Provided by: emboss_6.6.0+dfsg-12ubuntu2_amd64 bug

NAME

       infoseq - Display basic information about sequences

SYNOPSIS

       infoseq -sequence seqall -columns boolean -delimiter string [-outfile outfile]
               [-html boolean] -only boolean -heading boolean -usa boolean -database boolean
               -name boolean -accession boolean -gi boolean -seqversion boolean -type boolean
               -length boolean -pgc boolean -organism boolean -description boolean

       infoseq -help

DESCRIPTION

       infoseq is a command line program from EMBOSS (“the European Molecular Biology Open
       Software Suite”). It is part of the "Data retrieval:Sequence data" command group(s).

OPTIONS

   Input section
       -sequence seqall

   Advanced section
       -columns boolean
           Set this option on (Y) to print the sequence information into neat, aligned columns in
           the output file. Alternatively, leave it unset (N), in which case the information
           records will be delimited by a character, which you may specify by using the
           -delimiter option. In other words, if -columns is set on, the -delimiter option is
           overriden.

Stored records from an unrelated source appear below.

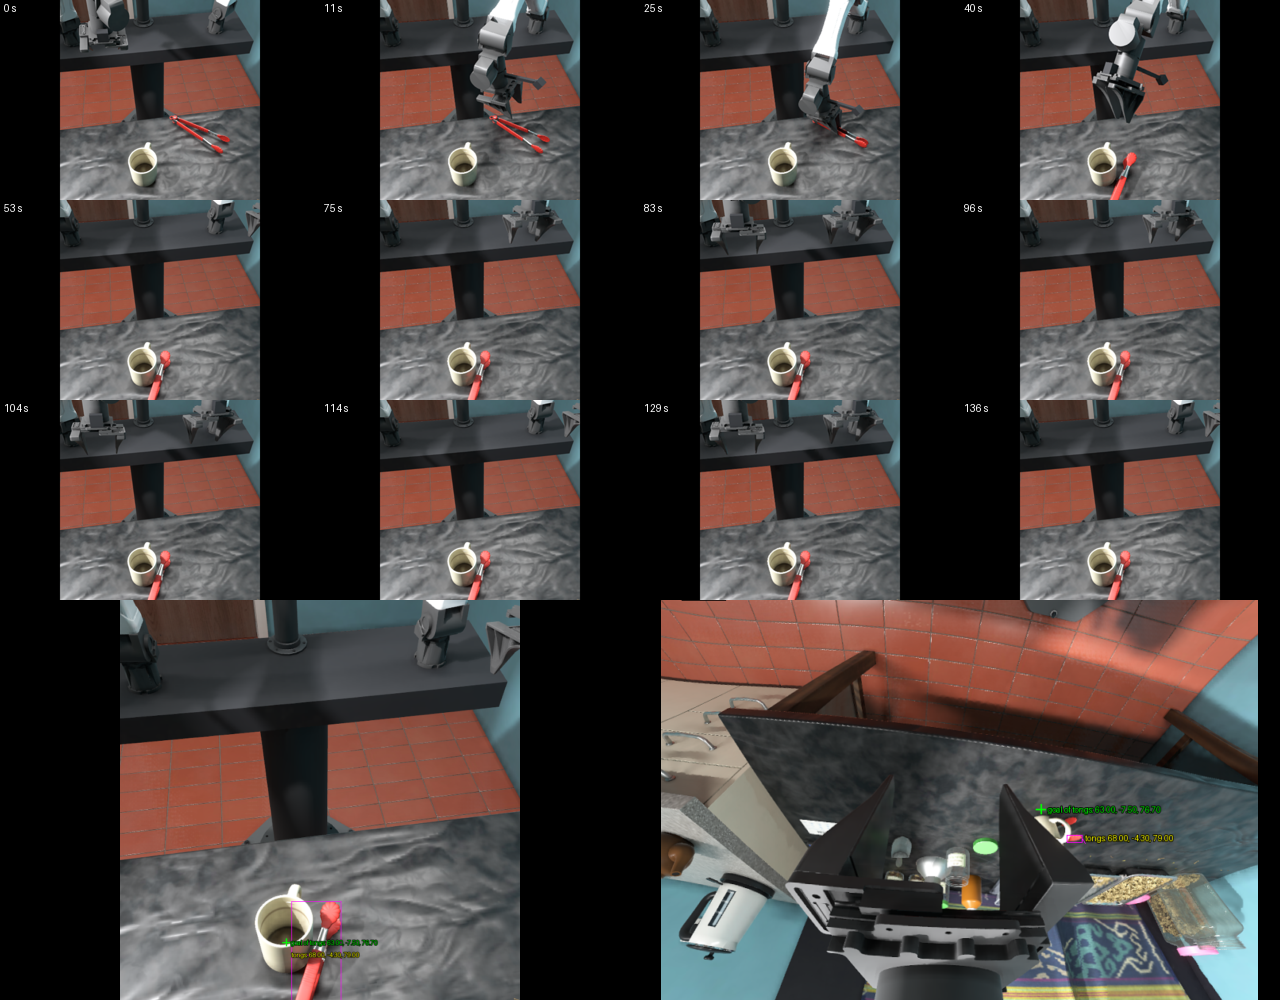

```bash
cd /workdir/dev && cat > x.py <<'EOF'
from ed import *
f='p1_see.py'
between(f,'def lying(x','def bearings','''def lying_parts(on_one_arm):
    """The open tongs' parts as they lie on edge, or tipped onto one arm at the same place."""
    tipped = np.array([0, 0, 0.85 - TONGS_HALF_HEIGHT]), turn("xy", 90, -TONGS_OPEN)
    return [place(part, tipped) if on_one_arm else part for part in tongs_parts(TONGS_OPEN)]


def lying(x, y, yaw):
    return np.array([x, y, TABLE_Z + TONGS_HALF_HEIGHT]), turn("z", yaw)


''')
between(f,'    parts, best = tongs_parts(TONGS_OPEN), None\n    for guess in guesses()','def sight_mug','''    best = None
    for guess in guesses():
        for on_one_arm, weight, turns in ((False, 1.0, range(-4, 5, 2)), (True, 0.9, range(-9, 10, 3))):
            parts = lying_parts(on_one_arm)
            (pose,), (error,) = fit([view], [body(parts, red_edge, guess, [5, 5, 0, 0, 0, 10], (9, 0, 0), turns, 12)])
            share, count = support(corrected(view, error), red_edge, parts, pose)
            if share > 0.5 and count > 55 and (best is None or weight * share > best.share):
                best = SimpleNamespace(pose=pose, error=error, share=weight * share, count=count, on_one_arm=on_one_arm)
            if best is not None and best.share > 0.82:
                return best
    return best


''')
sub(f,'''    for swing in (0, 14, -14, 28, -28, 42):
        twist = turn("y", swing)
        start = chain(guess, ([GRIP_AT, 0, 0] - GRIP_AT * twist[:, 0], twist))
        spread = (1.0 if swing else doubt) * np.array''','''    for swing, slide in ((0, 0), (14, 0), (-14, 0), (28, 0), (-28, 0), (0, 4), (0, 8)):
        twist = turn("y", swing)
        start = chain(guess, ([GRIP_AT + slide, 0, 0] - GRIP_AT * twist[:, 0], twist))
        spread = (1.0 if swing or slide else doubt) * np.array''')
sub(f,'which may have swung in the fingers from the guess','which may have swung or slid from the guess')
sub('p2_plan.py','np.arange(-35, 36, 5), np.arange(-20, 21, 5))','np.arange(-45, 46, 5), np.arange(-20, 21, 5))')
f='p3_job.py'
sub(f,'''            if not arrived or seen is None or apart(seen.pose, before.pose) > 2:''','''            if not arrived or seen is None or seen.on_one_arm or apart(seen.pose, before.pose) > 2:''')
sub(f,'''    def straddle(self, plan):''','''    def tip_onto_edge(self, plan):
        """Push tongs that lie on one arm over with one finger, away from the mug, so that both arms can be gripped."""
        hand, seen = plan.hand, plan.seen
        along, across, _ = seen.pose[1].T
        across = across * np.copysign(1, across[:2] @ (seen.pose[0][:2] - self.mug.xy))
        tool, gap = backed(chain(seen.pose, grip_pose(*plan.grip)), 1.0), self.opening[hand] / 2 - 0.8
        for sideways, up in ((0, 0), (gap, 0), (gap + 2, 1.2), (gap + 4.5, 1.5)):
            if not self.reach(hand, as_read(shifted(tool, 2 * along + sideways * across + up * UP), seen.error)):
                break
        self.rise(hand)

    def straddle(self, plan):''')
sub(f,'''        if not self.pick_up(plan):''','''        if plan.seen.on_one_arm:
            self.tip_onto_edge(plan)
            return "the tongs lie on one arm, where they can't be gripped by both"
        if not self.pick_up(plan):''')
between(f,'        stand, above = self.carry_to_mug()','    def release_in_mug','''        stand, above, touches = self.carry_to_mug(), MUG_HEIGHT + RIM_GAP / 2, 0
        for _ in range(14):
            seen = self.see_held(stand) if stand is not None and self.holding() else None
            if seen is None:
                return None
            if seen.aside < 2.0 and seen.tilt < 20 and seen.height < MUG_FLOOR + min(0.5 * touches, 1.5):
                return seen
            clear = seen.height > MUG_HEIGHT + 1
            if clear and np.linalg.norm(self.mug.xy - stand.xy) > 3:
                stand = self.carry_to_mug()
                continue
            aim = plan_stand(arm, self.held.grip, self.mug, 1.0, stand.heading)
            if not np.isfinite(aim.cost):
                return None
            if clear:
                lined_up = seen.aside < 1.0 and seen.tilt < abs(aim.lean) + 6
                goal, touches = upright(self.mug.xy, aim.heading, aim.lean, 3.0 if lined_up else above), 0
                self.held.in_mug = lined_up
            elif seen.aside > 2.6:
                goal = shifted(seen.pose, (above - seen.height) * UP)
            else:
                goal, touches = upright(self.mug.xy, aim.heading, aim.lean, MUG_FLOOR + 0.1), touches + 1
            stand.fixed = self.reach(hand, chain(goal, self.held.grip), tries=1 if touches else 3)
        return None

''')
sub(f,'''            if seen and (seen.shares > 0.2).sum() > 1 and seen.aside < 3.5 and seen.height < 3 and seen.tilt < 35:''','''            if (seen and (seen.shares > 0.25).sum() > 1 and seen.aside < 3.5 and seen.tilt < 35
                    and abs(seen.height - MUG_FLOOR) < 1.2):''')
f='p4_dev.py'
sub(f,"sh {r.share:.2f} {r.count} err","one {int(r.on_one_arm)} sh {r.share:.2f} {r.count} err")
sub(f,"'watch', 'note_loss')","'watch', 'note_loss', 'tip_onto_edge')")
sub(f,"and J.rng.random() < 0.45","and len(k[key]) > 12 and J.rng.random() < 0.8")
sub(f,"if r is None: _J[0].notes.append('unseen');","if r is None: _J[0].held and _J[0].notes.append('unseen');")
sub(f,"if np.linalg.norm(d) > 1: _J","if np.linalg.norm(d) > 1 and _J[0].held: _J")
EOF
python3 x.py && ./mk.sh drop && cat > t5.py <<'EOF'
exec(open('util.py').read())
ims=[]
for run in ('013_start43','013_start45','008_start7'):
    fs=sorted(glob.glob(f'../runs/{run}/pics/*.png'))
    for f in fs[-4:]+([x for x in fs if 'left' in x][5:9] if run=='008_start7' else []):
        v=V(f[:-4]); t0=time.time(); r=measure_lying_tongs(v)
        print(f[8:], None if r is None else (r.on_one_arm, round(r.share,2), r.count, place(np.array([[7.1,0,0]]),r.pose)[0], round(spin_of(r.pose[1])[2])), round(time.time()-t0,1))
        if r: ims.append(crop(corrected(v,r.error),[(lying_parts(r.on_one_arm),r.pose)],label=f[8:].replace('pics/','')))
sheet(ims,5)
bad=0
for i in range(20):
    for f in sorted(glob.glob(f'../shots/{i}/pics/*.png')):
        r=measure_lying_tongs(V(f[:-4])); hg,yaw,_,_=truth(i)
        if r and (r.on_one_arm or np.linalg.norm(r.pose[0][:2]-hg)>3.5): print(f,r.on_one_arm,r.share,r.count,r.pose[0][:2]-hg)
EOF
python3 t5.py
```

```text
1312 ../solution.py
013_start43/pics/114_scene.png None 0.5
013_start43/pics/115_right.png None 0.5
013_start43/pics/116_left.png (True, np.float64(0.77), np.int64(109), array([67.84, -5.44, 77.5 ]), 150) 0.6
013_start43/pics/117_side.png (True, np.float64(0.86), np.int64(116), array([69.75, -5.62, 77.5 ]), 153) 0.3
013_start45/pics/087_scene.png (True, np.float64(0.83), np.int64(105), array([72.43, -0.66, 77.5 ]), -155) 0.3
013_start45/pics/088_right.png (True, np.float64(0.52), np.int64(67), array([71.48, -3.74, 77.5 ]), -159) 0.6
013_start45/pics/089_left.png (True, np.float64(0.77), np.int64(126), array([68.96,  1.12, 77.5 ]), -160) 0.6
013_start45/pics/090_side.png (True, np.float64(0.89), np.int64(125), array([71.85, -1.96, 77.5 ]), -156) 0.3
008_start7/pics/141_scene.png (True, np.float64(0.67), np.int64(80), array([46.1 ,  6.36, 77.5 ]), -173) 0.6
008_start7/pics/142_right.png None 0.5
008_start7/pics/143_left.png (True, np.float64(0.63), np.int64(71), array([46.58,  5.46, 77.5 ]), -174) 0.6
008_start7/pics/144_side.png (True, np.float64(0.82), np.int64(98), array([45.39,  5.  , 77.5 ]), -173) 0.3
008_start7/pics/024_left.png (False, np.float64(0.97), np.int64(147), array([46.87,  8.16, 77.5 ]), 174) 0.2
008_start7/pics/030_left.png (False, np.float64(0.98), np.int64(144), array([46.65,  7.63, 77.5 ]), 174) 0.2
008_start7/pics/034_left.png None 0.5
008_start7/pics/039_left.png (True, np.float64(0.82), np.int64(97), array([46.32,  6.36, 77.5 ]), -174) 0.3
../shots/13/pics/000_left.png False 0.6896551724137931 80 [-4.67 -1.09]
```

Default value: Y

       -delimiter string
           This string, which is usually a single character only, is used to delimit individual
           records in the text output file. It could be a space character, a tab character, a
           pipe character or any other character or string. Default value: |

   Output section
       -outfile outfile
           If you enter the name of a file here then this program will write the sequence details
           into that file. Default value: stdout

       -html boolean
           Default value: N

       -only boolean
           This is a way of shortening the command line if you only want a few things to be
           displayed. Instead of specifying: '-nohead -noname -noacc -notype -nopgc -nodesc' to
           get only the length output, you can specify '-only -length' Default value: N

       -heading boolean
           Default value: Y

       -usa boolean
           Default value: @(!$(only))

       -database boolean
           Default value: @(!$(only))

       -name boolean
           Default value: @(!$(only))

       -accession boolean
           Default value: @(!$(only))

       -gi boolean
           Default value: N

       -seqversion boolean
           Default value: N

       -type boolean
           Default value: @(!$(only))

       -length boolean
           Default value: @(!$(only))

       -pgc boolean
           Default value: @(!$(only))

       -organism boolean
           Default value: @(!$(only))

       -description boolean
           Default value: @(!$(only))

BUGS

       Bugs can be reported to the Debian Bug Tracking system (http://bugs.debian.org/emboss), or
       directly to the EMBOSS developers
       (http://sourceforge.net/tracker/?group_id=93650&atid=605031).

SEE ALSO

       infoseq is fully documented via the tfm(1) system.

AUTHOR

       Debian Med Packaging Team <debian-med-packaging@lists.alioth.debian.org>
           Wrote the script used to autogenerate this manual page.

COPYRIGHT

       This manual page was autogenerated from an Ajax Control Definition of the EMBOSS package.
       It can be redistributed under the same terms as EMBOSS itself.